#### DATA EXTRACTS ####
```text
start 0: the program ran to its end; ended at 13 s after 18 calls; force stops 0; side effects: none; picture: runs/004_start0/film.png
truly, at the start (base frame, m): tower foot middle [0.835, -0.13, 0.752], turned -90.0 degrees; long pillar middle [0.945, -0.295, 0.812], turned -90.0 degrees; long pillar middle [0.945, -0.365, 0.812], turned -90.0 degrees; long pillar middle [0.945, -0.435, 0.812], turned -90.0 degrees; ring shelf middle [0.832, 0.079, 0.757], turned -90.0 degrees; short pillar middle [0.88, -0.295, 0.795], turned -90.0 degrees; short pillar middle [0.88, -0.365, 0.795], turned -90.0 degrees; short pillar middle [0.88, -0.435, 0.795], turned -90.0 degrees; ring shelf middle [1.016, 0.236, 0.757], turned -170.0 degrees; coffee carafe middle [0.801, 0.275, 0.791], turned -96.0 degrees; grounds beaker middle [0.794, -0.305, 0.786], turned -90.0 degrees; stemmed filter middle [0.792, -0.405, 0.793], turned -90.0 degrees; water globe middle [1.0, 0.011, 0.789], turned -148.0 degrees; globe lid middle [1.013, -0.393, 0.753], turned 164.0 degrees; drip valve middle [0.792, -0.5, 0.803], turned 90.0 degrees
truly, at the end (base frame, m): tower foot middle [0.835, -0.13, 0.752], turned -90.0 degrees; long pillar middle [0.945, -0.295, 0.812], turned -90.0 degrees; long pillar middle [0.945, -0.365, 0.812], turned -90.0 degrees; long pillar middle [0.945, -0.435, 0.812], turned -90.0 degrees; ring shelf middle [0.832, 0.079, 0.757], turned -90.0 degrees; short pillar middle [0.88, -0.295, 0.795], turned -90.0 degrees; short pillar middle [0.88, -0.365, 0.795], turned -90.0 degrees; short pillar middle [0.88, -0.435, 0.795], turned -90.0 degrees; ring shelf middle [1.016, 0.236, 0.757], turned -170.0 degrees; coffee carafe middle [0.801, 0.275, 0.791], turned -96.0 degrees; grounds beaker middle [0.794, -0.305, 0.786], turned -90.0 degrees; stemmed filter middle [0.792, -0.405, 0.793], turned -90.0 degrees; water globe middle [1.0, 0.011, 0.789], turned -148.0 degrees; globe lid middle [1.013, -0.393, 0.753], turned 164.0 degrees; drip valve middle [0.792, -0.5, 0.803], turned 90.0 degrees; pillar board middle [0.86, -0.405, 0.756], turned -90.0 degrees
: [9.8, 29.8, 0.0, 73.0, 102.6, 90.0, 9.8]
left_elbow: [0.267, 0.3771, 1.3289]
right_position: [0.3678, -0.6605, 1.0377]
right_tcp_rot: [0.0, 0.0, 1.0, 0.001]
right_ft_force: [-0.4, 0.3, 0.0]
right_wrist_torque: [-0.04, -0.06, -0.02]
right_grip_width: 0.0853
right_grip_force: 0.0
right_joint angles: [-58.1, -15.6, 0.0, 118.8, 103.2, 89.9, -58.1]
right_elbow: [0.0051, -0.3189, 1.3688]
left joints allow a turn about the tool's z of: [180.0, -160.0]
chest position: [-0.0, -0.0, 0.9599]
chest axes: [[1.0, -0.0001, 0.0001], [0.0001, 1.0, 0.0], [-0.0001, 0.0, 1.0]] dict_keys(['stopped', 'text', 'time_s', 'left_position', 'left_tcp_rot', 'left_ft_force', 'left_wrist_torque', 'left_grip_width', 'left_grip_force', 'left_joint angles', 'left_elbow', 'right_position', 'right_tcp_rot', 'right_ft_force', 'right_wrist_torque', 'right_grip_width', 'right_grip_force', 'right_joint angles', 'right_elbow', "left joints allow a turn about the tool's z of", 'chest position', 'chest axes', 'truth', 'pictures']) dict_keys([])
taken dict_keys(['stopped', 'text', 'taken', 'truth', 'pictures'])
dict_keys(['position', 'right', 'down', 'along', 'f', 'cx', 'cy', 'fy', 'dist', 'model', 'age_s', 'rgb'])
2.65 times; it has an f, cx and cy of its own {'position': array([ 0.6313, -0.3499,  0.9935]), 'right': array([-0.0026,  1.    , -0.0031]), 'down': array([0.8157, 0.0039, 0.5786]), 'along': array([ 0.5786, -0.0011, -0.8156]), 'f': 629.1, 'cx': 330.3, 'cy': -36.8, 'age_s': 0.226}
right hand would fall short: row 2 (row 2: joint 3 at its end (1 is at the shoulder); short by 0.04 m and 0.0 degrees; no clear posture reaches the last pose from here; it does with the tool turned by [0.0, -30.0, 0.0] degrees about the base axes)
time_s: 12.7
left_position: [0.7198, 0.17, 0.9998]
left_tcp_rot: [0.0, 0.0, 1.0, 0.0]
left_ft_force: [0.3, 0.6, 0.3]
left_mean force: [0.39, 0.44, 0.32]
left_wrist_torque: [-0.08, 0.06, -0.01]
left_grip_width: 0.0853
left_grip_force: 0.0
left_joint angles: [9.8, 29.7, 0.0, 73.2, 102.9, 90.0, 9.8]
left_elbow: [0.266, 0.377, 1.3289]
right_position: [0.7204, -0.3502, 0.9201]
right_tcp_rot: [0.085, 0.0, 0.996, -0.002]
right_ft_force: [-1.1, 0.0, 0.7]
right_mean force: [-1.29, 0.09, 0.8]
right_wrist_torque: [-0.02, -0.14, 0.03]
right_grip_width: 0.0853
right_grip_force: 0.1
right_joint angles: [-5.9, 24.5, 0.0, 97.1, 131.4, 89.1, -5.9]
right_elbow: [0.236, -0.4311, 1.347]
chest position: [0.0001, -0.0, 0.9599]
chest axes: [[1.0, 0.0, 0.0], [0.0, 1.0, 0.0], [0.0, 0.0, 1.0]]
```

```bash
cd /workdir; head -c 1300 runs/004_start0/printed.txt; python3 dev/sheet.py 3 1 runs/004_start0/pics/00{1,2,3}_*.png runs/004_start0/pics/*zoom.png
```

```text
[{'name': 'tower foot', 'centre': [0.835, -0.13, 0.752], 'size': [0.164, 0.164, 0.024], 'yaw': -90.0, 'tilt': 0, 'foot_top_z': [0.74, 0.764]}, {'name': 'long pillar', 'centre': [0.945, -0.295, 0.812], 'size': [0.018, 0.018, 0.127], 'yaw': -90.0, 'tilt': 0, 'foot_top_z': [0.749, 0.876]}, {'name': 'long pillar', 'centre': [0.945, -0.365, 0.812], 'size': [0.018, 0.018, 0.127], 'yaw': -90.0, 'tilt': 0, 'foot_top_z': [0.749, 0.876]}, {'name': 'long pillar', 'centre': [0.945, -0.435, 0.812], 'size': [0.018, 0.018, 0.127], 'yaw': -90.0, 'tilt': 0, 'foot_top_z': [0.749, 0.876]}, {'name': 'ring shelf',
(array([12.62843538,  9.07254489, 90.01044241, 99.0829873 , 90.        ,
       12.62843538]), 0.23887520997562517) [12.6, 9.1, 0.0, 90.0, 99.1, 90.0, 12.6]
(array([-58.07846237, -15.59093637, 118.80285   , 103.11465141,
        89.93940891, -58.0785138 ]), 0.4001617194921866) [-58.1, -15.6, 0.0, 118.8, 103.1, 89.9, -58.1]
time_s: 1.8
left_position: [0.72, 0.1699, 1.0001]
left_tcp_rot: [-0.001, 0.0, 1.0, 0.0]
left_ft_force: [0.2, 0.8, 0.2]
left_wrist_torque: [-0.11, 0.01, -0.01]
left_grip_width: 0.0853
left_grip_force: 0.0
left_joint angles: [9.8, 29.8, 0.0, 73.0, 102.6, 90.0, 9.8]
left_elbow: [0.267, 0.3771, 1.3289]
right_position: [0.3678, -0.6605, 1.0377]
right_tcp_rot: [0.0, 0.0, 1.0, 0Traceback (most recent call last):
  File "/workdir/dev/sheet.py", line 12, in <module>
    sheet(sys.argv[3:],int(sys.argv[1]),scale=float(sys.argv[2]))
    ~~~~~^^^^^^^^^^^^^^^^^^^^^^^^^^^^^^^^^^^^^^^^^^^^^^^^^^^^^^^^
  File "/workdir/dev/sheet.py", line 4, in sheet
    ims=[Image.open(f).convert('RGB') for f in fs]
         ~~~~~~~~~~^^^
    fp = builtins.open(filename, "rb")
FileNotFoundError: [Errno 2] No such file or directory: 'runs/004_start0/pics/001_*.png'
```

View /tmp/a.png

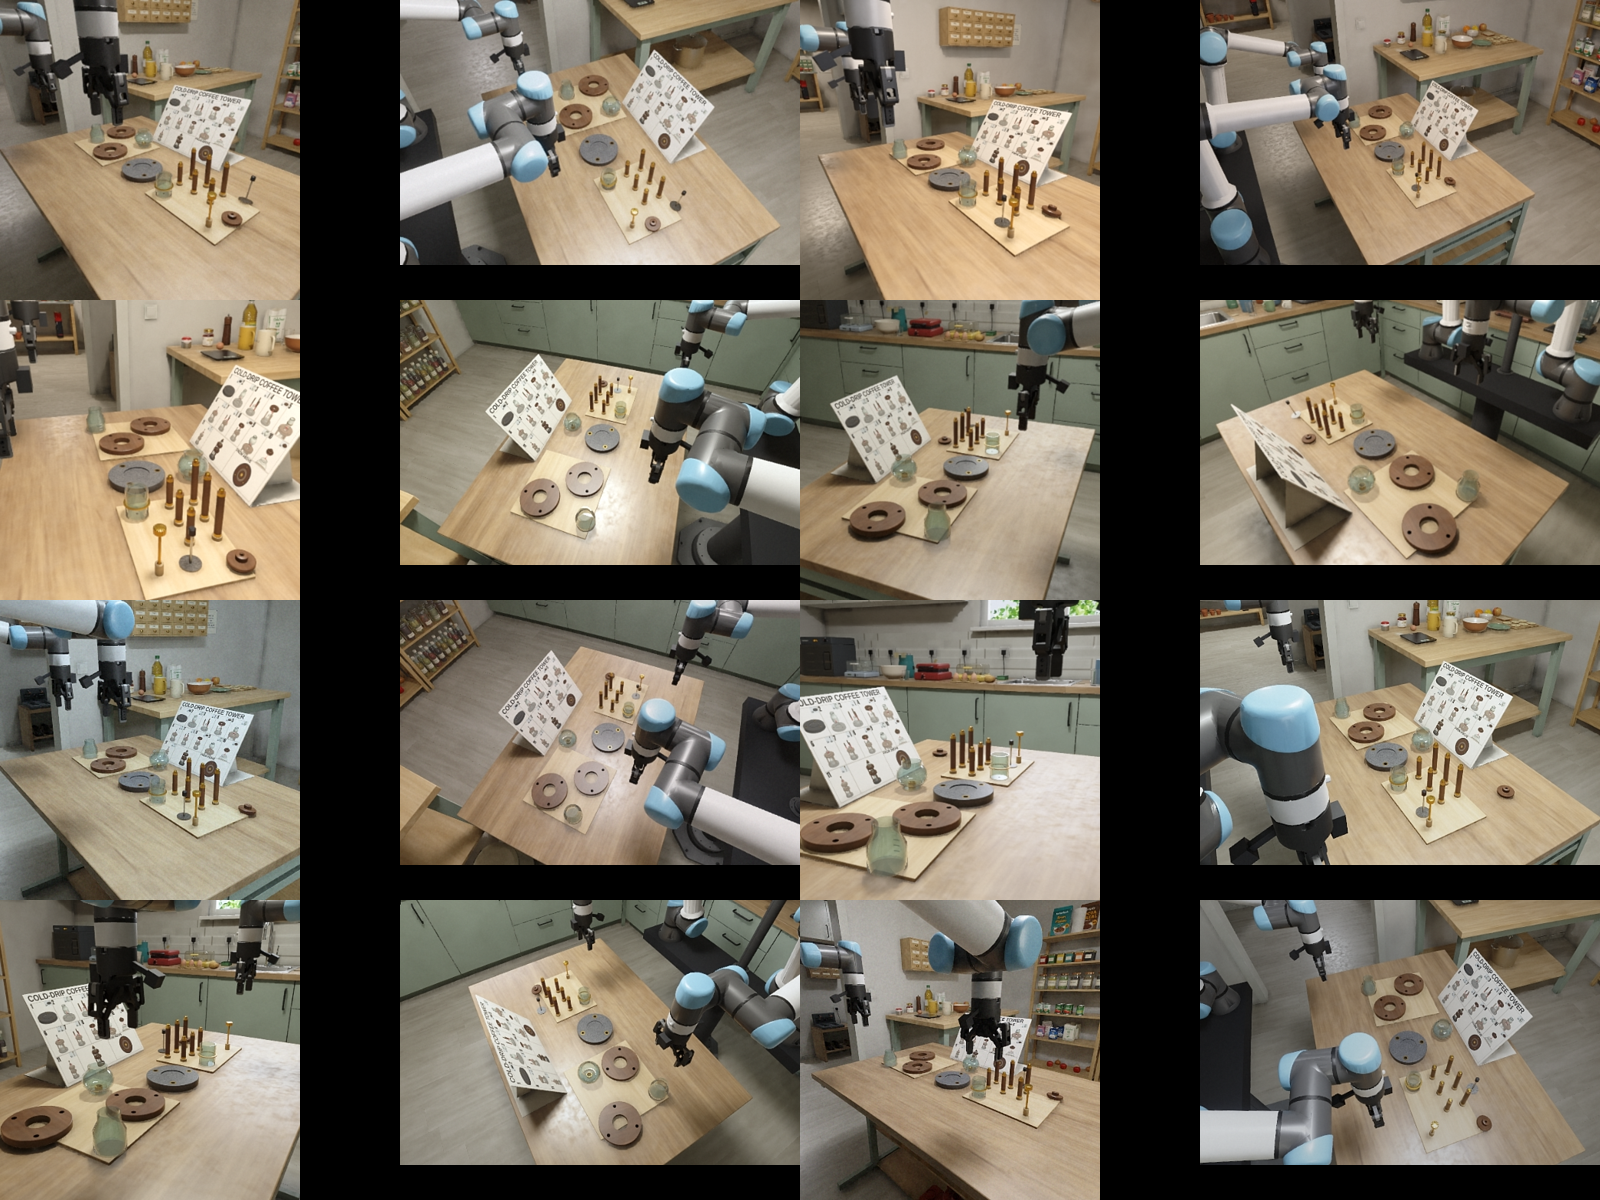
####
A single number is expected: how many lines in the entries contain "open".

2